Para teman akrab di masa Rasul saw masih hidup mengambil hukum-hukum Islam atau syariat-syariat dari al-Quran yang mereka terima dari Rasul. Dalam pada itu, sering kali al-Quran membawa keterangan-keterangan yang bersifat mujmal, tidak mufashshal kerap kali membawa keterangan-keterangan yang bersifat mutlaq dan muqayad.
Lantaran demikian, para teman akrab perlu kembali kepada Rasul saw, untuk mengetahui penjelasan-penjelasan yang dibutuhkan bagi ayat-ayat yang sedemikian sifatnya. Adapun banyak pula kejadian-kejadain yang terjadi yang tidak ada nash yang menashkannya dalam al-Quran secara tegas.
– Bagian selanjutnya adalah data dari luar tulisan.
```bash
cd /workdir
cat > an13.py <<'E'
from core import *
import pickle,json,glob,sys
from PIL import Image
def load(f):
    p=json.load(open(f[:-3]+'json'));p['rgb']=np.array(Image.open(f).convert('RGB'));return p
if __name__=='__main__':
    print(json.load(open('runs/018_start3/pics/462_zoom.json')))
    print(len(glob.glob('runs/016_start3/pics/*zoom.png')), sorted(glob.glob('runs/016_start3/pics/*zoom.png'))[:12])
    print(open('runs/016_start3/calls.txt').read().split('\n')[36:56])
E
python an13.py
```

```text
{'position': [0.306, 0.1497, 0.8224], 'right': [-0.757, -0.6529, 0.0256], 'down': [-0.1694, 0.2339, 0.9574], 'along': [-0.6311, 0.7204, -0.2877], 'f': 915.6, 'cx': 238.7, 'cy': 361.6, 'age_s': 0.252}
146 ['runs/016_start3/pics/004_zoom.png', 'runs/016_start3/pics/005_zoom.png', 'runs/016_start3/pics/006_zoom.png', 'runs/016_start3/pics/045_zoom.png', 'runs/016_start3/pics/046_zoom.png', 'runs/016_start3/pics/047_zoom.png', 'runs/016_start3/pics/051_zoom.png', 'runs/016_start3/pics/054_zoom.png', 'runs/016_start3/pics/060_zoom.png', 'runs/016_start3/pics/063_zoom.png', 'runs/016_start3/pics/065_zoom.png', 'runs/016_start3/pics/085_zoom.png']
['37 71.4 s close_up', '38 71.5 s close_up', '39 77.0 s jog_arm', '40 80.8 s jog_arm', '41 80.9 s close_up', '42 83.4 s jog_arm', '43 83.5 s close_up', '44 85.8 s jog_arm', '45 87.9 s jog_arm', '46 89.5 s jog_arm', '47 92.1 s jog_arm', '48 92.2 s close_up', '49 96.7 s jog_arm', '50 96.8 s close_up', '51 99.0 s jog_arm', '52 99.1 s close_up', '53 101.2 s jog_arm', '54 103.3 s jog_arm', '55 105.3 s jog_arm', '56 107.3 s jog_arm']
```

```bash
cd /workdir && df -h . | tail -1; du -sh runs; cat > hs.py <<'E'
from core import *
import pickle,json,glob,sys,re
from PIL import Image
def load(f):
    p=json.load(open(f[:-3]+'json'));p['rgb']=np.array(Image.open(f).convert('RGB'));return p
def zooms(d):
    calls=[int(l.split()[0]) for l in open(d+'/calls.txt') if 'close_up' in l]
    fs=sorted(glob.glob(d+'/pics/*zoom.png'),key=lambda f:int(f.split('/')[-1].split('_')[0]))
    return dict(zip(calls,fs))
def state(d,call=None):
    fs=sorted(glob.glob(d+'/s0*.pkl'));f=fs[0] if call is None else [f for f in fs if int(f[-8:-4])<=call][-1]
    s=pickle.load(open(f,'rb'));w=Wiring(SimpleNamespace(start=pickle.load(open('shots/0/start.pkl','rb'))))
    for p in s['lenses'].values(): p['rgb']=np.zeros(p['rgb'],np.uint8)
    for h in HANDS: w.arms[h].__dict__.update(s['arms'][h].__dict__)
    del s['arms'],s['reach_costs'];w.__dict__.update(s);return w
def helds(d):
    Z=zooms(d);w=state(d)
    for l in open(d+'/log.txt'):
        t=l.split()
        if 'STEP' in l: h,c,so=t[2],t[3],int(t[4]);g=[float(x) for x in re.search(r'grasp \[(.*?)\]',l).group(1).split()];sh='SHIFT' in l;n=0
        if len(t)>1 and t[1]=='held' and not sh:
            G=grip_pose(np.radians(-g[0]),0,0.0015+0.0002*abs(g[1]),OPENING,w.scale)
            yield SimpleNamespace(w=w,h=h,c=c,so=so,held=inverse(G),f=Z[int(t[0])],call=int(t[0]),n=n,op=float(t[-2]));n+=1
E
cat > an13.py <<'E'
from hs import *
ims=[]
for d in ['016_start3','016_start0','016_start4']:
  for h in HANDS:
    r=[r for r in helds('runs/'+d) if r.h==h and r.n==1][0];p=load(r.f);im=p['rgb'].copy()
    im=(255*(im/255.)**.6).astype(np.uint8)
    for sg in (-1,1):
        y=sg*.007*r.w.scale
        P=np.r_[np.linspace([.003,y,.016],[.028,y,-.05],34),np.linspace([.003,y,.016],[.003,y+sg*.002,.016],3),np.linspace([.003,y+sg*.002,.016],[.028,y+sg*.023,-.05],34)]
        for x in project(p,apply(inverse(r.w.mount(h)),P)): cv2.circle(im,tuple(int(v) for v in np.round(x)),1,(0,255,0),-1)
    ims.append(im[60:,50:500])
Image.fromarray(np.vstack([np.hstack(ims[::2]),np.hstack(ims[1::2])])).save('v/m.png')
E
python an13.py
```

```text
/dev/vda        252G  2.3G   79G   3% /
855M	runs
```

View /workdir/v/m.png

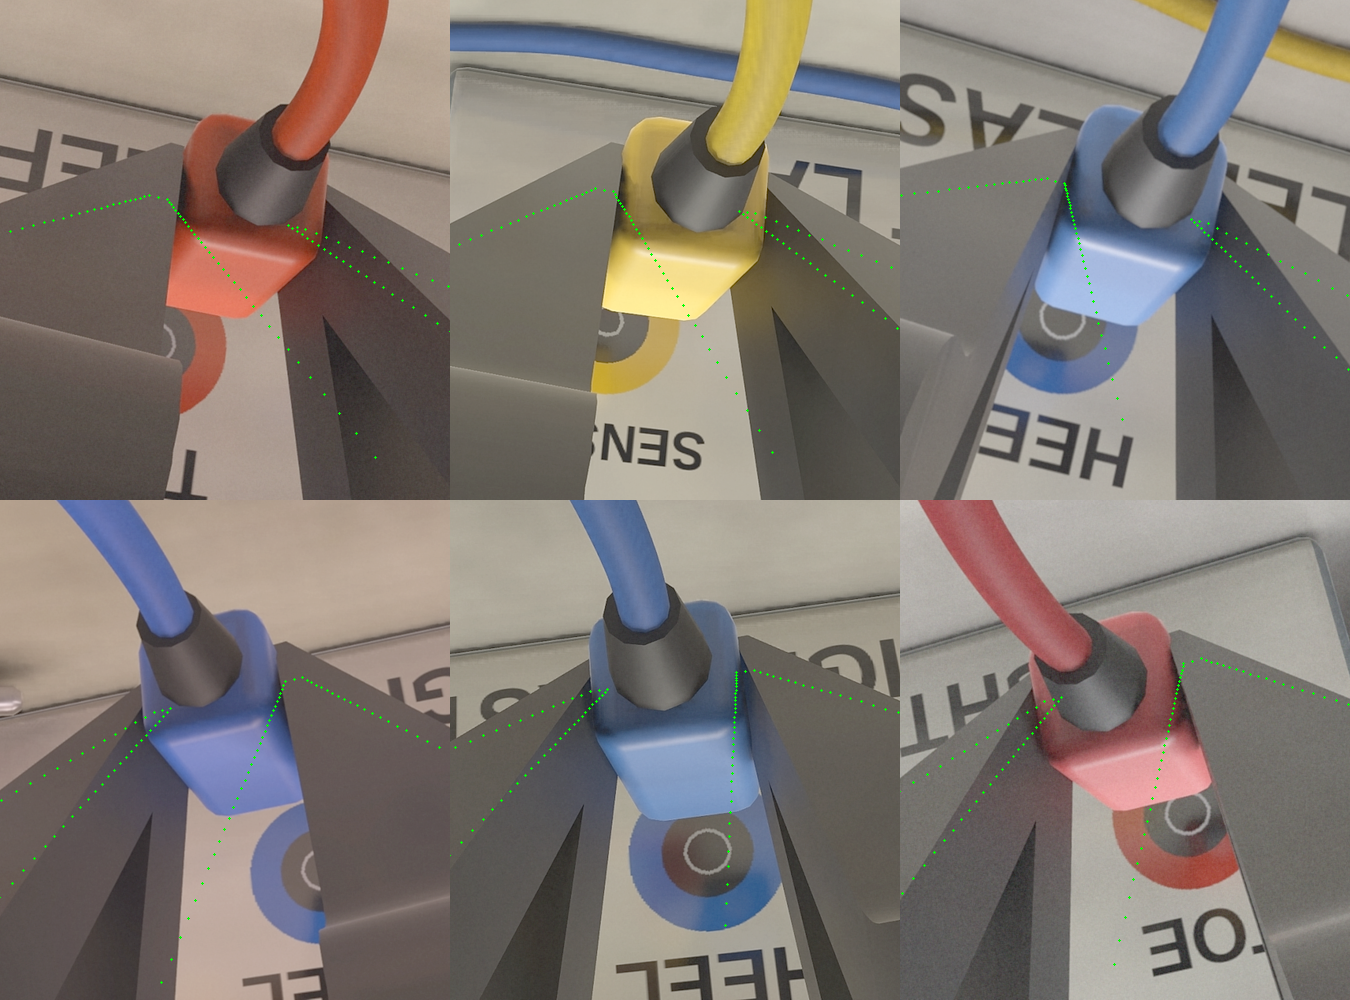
Dalam hal ini lebih-lebih lagi sangat dibutuhkan ketetapan Nabi yang sudah diakui sebagai keputusan Allah untuk disampaikan kepada umatnya tentang syari’at dan undang-undang.
Sesungguhnya Allah sudah melimpahkan nikmat-nya kepada para mukmini, alasannya yaitu Allah sudah membangkitkan dalam kalangan mereka seorang Rasul dari diri mereka sendiri yang membacakan ayat-ayat Allah dan mengheningkan mereka serta mengajari mereka kitab dan nikmat walaupun mereka lampaunya dalam sesat yang nyata. (QS.Ali Imron: 164).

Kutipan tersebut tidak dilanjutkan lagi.